Abstract
Background
In this study, we aimed to investigate the role of ATP-sensitive potassium (KATP) channel, Na+/K+-ATPase activity, and intracellular calcium levels on the vasodilatory effect of N-acetylcysteine (NAC) in thoracic aorta by using electrophysiological and molecular techniques.
Methods
Rat thoracic aorta ring preparations and cultured thoracic aorta cells were divided into four groups as control, 2 mM NAC, 5 mM NAC, and 10 mM NAC. Thoracic aorta rings were isolated from rats for measurements of relaxation responses and Na+/K+-ATPase activity.
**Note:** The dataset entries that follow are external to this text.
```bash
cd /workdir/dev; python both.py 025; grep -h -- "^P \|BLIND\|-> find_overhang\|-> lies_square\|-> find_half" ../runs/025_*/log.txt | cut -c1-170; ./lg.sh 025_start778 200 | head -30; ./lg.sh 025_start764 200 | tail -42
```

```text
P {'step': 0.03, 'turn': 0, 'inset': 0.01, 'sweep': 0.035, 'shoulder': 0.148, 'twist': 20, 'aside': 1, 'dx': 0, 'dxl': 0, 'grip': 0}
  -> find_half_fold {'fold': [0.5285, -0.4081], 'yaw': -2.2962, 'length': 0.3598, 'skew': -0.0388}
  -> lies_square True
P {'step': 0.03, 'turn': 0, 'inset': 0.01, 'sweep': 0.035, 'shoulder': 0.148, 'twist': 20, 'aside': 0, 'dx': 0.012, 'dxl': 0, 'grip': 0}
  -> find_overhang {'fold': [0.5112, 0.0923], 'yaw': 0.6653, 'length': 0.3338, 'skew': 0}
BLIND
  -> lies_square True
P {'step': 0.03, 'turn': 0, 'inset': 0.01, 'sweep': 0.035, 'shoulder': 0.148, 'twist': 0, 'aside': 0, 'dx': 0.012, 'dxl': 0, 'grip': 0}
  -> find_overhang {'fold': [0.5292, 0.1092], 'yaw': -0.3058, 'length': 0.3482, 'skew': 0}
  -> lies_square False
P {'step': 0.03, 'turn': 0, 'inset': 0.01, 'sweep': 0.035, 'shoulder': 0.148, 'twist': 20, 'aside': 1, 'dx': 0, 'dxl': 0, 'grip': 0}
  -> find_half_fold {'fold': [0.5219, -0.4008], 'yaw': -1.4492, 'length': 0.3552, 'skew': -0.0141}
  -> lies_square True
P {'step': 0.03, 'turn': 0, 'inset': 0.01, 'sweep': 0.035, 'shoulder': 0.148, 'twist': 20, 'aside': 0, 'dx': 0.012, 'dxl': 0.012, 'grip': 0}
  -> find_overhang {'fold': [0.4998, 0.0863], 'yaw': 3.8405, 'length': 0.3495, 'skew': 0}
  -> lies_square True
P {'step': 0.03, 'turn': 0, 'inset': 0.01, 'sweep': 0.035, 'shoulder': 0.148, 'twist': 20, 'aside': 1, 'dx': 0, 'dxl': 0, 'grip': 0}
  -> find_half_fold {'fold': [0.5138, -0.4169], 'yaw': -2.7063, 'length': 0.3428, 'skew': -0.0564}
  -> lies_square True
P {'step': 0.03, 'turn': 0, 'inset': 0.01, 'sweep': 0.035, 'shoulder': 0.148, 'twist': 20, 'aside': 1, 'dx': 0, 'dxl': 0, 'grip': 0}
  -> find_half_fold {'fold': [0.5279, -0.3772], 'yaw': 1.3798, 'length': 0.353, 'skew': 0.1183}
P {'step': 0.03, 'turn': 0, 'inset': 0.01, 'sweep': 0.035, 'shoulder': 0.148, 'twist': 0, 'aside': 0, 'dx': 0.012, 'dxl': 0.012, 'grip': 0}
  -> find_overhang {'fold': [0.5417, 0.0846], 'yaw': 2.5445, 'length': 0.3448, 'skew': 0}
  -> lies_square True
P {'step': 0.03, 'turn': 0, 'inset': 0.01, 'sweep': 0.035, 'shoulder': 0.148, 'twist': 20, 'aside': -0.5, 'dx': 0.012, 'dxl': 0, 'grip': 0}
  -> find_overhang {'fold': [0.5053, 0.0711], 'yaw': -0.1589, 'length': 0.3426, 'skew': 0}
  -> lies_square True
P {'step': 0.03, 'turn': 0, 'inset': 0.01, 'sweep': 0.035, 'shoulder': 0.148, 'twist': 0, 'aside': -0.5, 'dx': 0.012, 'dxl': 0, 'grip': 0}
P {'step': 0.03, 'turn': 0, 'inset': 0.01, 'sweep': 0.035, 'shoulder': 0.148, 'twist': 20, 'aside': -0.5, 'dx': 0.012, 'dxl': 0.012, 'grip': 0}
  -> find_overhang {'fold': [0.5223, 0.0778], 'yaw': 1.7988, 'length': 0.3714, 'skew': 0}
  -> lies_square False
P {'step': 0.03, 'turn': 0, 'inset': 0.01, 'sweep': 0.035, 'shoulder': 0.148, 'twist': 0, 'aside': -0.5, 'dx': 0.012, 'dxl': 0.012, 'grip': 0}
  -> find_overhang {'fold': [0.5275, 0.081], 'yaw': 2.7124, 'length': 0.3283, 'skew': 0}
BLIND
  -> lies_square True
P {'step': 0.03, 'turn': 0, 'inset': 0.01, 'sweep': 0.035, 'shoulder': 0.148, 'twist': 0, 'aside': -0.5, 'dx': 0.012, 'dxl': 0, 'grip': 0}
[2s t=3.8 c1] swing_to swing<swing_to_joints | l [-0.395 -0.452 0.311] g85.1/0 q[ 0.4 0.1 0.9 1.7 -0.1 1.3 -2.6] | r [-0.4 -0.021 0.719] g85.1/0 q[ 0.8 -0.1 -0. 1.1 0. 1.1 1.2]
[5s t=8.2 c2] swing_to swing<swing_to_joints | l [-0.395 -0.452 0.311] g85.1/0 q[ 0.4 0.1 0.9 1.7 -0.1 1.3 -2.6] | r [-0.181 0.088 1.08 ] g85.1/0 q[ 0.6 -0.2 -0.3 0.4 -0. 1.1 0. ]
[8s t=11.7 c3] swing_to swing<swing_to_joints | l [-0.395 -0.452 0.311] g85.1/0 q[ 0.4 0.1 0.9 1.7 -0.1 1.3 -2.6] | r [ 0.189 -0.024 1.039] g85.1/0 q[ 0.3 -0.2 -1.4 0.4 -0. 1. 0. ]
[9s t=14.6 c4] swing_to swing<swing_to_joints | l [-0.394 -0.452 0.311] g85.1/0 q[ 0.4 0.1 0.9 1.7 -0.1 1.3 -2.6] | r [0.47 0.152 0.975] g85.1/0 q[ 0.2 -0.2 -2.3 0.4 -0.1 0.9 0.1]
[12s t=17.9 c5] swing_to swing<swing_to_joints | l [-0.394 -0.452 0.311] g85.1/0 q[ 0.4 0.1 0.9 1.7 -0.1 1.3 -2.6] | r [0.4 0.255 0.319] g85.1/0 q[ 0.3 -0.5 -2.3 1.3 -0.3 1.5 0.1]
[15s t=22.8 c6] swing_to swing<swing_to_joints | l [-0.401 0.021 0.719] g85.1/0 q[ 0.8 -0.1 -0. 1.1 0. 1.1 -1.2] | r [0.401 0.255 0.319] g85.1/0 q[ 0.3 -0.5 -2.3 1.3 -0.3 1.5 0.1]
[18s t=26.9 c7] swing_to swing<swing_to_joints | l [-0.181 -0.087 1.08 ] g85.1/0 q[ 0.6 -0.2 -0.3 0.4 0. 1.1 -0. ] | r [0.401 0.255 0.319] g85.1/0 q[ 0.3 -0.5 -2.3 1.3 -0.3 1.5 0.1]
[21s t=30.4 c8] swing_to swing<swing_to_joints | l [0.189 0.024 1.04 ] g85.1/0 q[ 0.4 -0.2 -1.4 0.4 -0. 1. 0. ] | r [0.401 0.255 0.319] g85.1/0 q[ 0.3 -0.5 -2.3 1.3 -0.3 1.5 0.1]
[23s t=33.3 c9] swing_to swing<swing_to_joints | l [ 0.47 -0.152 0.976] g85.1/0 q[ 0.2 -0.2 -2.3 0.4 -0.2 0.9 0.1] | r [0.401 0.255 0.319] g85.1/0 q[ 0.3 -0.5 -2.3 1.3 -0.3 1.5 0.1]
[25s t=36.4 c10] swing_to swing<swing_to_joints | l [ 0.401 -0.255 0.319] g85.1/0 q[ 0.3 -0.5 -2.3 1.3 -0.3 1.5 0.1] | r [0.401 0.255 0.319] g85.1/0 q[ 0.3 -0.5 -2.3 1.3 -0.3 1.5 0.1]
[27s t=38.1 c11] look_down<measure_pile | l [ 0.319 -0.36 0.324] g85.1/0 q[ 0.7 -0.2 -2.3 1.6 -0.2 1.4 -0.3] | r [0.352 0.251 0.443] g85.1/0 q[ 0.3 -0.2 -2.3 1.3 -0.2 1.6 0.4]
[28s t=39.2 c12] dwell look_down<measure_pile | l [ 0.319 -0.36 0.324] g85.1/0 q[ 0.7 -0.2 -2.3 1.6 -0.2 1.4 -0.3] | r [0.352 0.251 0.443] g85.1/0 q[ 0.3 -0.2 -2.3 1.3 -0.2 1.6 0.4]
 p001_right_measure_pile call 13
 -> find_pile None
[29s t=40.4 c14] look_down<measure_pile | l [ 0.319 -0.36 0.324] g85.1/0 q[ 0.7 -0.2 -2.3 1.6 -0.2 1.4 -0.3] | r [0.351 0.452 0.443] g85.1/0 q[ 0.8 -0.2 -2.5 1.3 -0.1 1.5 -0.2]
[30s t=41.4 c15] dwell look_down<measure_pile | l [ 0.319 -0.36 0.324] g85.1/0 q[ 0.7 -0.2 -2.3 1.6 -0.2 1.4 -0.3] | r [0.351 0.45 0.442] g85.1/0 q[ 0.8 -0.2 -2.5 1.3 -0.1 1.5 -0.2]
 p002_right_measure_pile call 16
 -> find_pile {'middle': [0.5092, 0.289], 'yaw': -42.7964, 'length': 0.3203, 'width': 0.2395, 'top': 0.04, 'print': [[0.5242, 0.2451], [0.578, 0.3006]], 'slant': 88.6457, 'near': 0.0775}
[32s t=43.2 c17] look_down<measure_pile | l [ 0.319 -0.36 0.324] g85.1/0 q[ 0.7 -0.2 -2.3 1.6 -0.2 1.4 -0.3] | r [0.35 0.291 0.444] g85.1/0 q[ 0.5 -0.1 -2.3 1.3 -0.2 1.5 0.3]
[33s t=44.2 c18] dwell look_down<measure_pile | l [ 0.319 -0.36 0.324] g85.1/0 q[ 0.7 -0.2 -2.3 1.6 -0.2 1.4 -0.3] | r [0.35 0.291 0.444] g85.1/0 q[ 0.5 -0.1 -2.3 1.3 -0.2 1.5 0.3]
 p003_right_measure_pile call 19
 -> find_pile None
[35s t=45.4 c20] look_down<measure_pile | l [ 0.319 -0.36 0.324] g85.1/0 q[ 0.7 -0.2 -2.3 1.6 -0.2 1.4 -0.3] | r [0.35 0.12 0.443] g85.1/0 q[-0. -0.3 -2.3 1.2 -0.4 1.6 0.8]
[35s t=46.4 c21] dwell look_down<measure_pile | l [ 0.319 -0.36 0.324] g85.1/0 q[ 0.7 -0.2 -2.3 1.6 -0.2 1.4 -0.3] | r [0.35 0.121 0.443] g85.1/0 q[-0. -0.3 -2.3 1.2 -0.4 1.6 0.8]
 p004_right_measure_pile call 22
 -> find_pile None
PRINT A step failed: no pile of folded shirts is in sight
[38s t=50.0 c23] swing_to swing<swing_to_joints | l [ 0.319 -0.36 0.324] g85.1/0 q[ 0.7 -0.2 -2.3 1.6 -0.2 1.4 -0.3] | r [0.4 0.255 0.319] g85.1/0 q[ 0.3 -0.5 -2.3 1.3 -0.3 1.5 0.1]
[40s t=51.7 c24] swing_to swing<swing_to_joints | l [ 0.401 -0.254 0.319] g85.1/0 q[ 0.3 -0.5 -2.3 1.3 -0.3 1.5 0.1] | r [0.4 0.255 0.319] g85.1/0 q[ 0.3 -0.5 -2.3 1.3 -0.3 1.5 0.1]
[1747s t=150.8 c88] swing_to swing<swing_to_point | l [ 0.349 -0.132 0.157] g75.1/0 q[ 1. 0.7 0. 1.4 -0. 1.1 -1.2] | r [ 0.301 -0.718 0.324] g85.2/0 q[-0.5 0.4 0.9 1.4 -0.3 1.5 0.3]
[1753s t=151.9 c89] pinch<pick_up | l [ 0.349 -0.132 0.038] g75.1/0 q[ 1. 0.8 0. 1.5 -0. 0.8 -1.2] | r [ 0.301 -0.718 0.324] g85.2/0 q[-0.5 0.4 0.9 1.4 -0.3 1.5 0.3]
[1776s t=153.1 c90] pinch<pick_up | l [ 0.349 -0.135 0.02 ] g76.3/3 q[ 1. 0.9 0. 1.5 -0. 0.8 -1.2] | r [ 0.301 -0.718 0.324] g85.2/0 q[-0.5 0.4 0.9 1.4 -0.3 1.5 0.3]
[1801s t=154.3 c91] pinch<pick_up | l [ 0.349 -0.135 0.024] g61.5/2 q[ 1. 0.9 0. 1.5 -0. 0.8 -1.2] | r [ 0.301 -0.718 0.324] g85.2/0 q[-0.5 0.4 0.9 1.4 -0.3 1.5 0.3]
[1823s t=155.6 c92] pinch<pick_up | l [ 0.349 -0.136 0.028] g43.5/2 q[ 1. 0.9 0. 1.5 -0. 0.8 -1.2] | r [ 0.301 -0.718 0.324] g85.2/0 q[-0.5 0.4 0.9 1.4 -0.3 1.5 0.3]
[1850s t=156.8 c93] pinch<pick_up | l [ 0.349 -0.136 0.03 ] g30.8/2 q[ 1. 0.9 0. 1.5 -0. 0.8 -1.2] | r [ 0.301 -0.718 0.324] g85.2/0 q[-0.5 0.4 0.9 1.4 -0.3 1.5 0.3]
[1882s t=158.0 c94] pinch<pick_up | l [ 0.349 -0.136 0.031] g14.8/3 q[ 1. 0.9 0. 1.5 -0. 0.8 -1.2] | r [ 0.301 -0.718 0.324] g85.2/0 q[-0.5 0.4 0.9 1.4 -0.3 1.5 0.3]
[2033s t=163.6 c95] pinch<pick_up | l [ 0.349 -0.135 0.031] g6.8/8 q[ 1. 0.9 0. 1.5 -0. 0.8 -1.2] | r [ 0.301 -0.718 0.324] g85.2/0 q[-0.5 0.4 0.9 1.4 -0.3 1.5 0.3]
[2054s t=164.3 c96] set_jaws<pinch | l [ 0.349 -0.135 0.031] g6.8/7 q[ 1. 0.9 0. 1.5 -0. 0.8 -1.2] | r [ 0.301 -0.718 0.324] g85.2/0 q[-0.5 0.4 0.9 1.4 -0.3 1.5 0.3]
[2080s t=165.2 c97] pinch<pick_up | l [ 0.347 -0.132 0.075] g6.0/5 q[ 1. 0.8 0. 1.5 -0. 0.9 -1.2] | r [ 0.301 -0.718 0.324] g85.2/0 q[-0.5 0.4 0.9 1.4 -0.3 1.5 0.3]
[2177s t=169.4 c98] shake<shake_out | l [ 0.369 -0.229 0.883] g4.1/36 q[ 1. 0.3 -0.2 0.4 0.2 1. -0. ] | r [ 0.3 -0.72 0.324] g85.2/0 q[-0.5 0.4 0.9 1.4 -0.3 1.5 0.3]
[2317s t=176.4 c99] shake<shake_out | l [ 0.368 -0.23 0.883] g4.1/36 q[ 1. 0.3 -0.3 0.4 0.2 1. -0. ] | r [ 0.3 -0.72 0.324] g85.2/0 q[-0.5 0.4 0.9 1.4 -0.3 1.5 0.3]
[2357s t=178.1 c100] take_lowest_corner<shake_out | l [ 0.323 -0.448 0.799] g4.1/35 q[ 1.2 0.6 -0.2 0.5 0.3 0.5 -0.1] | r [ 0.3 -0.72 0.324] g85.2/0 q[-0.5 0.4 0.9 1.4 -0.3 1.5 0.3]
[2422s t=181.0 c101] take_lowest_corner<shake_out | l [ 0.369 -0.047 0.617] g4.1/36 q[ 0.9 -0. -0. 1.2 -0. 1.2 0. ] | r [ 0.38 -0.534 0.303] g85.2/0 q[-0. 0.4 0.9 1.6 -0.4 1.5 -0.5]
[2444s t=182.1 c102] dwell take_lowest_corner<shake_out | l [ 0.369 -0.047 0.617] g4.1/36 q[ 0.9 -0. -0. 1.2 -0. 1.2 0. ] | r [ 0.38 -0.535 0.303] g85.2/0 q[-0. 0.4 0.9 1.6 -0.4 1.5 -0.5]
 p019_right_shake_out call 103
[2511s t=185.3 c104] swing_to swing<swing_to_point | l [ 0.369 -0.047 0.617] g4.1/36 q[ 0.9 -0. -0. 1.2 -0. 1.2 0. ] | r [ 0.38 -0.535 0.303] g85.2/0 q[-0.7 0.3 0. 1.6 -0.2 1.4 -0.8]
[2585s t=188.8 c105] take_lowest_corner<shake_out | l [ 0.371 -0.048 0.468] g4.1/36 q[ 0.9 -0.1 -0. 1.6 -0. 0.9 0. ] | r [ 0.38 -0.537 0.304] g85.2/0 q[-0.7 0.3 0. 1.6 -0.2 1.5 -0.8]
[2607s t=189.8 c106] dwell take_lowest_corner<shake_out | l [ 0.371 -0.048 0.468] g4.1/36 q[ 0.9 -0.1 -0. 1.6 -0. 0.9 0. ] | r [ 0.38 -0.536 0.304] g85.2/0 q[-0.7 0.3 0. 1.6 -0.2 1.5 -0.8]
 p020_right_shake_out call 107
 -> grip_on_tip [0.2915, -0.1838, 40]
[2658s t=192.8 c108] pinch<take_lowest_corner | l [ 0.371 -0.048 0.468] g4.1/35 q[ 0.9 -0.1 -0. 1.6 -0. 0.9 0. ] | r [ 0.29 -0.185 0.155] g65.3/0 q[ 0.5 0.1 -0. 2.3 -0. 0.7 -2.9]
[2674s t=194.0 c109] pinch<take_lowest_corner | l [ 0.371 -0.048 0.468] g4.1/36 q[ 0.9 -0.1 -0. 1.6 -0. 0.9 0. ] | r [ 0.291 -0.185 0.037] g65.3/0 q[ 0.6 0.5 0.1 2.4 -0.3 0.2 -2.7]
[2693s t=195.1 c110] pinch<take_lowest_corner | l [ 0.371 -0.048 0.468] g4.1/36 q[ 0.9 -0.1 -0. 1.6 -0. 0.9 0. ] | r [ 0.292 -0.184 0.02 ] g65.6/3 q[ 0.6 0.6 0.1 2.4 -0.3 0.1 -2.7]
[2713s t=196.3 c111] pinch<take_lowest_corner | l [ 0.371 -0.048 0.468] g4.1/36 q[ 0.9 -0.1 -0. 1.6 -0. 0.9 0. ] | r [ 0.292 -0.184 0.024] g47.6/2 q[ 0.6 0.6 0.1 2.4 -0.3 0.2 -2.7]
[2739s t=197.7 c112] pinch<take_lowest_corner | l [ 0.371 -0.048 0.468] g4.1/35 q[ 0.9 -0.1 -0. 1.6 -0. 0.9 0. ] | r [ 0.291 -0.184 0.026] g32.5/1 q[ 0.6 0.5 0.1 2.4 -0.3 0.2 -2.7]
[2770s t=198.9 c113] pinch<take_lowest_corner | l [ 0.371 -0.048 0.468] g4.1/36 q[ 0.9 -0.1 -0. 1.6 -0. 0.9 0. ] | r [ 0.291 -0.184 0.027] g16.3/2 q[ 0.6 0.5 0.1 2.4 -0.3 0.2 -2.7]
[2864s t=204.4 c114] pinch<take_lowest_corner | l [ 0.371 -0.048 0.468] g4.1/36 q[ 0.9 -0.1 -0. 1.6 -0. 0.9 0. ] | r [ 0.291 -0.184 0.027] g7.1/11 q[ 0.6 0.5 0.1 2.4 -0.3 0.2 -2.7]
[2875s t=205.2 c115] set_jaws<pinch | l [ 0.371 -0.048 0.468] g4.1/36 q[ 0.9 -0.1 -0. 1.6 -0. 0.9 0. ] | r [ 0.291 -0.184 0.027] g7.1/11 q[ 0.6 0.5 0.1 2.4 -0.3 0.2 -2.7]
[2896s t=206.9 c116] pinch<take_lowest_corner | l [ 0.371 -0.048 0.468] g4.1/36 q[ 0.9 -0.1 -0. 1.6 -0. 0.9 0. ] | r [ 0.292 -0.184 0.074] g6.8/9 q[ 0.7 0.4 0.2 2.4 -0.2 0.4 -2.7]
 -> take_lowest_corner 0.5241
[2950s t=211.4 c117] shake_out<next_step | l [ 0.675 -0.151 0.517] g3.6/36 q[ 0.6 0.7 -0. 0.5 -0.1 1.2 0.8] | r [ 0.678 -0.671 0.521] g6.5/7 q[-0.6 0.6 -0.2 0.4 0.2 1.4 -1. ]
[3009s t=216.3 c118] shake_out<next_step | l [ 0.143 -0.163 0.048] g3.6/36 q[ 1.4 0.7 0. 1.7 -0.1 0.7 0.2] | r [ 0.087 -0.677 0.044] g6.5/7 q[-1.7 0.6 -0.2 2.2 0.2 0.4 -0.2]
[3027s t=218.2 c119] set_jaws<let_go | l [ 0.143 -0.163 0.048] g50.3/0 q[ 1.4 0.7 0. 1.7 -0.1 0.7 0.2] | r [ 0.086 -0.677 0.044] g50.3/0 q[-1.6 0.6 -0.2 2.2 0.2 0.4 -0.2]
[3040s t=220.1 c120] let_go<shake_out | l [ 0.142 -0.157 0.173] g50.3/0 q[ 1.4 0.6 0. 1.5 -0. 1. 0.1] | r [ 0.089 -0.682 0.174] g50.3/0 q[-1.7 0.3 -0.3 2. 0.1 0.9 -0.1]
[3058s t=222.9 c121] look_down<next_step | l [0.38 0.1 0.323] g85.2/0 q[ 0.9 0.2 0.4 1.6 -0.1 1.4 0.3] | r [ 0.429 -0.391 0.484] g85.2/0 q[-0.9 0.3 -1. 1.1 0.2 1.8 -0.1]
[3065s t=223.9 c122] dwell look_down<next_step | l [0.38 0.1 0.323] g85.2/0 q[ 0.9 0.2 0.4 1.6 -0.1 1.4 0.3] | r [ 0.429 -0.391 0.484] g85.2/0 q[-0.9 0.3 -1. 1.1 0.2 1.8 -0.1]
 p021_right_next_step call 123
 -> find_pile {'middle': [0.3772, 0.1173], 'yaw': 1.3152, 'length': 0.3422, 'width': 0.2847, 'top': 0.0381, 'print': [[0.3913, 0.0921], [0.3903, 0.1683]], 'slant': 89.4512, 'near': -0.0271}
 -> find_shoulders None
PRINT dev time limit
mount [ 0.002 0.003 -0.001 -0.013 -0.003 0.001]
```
In the cultured thoracic aorta cells, we measured the currents of KATP channel, the concentration of intracellular calcium and mRNA expression level of KATP channel subunits (KCNJ8, KCNJ11, ABCC8 and ABCC9).
Results
The relaxation rate significantly increased in all NAC groups compared to control. Similarly, Na+/K+-ATPase activity also significantly decreased in NAC groups. Outward KATP channel current significantly increased in all NAC groups compared to the control group. Intracellular calcium concentration decreased significantly in all groups with compared control. mRNA expression level of ABCC8 subunit significantly increased in all NAC groups compared to the control group. Pearson correlation analysis showed that relaxation rate was significantly associated with KATP current, intracellular calcium concentration, Na+/K+-ATPase activity and mRNA expression level of ABCC8 subunit.
Conclusion
Our findings suggest that NAC relaxes vascular smooth muscle cells through a direct effect on KATP channels, by increasing outward K+ flux, partly by increasing mRNA expression of KATP subunit ABCC8, by decreasing in intracellular calcium and by decreasing in Na+/K+-ATPase activity.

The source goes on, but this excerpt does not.